Future
Future directions and AI
Vestibular imaging is changing on five fronts at once: AI-augmented interpretation, higher-resolution MRI sequences, imaging-guided intratympanic therapy, hybrid PET-MRI, and portable point-of-care imaging. None replaces clinical judgment, but each shifts what the clinician can reasonably expect from the radiology suite.
AI and machine learning in interpretation
Artificial intelligence — most often deep convolutional neural networks trained on labelled image archives — is starting to flag features radiologists miss, particularly in the time-pressured acute stroke pathway.
The most plausible near-term wins are in three areas:
- Acute posterior-fossa stroke triage — flagging subtle DWI changes during the false-negative window, with the human radiologist retaining final interpretation.
- Vestibular schwannoma detection and segmentation — for serial surveillance, automated volume measurement matters more than human measurement for tracking growth.
- Multiple sclerosis lesion burden quantification — automated 3D-FLAIR plaque segmentation supports treatment response monitoring.4
The figure below is a toy classifier illustrating the nearest-cluster reasoning at the core of these systems. Drag the probe across the feature space to see how confidences shift with proximity to each cluster centroid.
The realistic clinical mode is human-AI partnership. AI is fast at flagging candidate findings; clinicians are slow but contextually rich. Deployments that play to both strengths — AI as a triage assistant, radiologist as final arbiter — are emerging in stroke pathways at major centres. Watch the false-positive rate as carefully as the sensitivity gain; over-flagging erodes trust faster than it saves time.
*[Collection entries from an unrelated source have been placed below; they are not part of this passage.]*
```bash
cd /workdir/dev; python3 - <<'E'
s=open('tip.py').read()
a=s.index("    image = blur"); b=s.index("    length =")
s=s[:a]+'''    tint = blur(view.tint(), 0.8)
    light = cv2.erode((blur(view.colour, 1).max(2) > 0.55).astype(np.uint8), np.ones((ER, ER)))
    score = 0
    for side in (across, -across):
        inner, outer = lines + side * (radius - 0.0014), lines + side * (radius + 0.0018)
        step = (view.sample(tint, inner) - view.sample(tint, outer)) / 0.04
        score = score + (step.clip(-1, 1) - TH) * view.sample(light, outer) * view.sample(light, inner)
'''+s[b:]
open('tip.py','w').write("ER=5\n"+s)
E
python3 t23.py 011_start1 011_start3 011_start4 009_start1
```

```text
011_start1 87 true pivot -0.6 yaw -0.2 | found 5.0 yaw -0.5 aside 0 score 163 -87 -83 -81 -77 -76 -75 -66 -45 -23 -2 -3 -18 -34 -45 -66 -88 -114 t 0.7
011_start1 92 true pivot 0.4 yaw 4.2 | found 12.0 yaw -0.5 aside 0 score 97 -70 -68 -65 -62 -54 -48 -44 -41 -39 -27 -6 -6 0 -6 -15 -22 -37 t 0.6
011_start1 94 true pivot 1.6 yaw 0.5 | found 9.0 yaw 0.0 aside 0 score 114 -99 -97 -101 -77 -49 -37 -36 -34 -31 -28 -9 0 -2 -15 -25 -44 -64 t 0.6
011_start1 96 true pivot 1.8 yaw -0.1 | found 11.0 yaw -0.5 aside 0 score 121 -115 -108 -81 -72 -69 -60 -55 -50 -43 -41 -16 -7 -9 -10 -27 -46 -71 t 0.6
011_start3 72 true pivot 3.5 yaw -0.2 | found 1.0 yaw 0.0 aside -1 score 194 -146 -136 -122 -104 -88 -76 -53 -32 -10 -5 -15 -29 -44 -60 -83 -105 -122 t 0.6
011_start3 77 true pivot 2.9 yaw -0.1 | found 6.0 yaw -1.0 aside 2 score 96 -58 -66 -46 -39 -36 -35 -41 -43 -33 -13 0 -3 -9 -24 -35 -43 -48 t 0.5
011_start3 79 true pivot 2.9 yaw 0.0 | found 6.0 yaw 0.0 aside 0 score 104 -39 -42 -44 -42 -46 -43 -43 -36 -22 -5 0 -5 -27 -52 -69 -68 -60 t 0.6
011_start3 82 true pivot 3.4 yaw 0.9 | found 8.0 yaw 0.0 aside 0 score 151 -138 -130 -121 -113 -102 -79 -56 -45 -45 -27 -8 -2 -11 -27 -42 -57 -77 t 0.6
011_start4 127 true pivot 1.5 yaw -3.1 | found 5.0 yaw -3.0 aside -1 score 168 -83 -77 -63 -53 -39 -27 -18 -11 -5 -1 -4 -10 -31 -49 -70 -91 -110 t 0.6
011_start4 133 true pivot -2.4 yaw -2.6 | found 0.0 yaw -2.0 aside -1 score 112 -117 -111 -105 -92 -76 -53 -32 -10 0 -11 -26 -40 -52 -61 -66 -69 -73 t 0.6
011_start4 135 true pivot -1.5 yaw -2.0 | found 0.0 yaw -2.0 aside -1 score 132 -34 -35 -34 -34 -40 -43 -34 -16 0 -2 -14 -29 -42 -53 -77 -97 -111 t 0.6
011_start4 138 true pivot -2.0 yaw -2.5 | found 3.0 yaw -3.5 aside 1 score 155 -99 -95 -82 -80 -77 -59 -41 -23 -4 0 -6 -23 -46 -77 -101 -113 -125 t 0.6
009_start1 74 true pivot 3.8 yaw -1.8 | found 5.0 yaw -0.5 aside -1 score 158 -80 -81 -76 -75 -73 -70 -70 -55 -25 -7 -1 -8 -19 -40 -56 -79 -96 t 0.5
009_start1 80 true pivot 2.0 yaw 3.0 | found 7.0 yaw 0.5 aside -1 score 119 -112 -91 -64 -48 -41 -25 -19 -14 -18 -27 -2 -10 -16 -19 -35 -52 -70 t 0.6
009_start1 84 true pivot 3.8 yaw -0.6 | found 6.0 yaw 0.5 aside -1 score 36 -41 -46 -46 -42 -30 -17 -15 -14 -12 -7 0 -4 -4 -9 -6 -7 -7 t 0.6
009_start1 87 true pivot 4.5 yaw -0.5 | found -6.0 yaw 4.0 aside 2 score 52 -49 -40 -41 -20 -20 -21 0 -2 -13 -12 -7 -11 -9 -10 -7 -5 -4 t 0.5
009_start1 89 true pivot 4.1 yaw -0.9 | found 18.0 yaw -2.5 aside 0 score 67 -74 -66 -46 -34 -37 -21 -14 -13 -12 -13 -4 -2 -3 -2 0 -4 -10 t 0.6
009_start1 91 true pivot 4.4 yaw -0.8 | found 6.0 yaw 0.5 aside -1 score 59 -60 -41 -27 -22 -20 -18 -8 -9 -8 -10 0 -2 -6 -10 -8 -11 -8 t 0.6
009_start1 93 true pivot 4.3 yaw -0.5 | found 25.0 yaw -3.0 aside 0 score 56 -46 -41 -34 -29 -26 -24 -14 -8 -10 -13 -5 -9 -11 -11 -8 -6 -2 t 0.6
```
An illustrative classifier
This is a deliberately simple visualisation: three labelled clusters in a 2D feature space, with a draggable probe. Real systems operate in much higher dimensions on features learned by deep networks — but the decision-boundary intuition is the same.
Advanced MRI sequences
DTI quantifies white-matter integrity along vestibulospinal and medial longitudinal fasciculus tracts, exposing microstructural change in multiple sclerosis and chronic vestibulopathy before structural lesions appear. 3D-FLAIR at higher field strengths sharpens detection of small posterior-fossa lesions. Inner- ear protocols continue to evolve, particularly for hydrops imaging.1
Imaging-guided intratympanic therapy
Intratympanic corticosteroid or gentamicin is now standard care in selected Ménière’s and sudden SNHL cases. MRI with gadolinium-based agents can visualise drug distribution in perilymph after intratympanic delivery, allowing pharmacokinetic study and patient-specific dose adjustment.1
Hybrid PET-MRI
One acquisition, both metabolic and structural / functional data in the same coordinate frame. The most promising use in vestibular disease is in chronic functional dizziness — correlating PIVC metabolism with structural connectivity in one session.3
Portable and point-of-care imaging
Portable low-field MRI is feasible at the bedside in critical-care settings.2For vertigo specifically, the acute application is faster exclusion of large posterior-fossa stroke in environments where access to conventional MRI is hours away. Image quality is lower than 1.5 T or 3 T, but in the right pathway it shortens the diagnostic loop substantially.
What is unlikely to change
- HINTS at the bedside will remain the cheapest sensitive test for central AVS.
- Classic BPPV will remain a clinical diagnosis treated by Epley, without imaging.
- The need to ask the clinical question before the imaging question will not be automated away.
Closing
Imaging will continue to become more precise, more accessible, and more closely integrated with clinical decision-support. The principles, however, will not change: image when imaging will change management; choose the modality that answers the clinical question; and interpret the result alongside the bedside, never instead of it.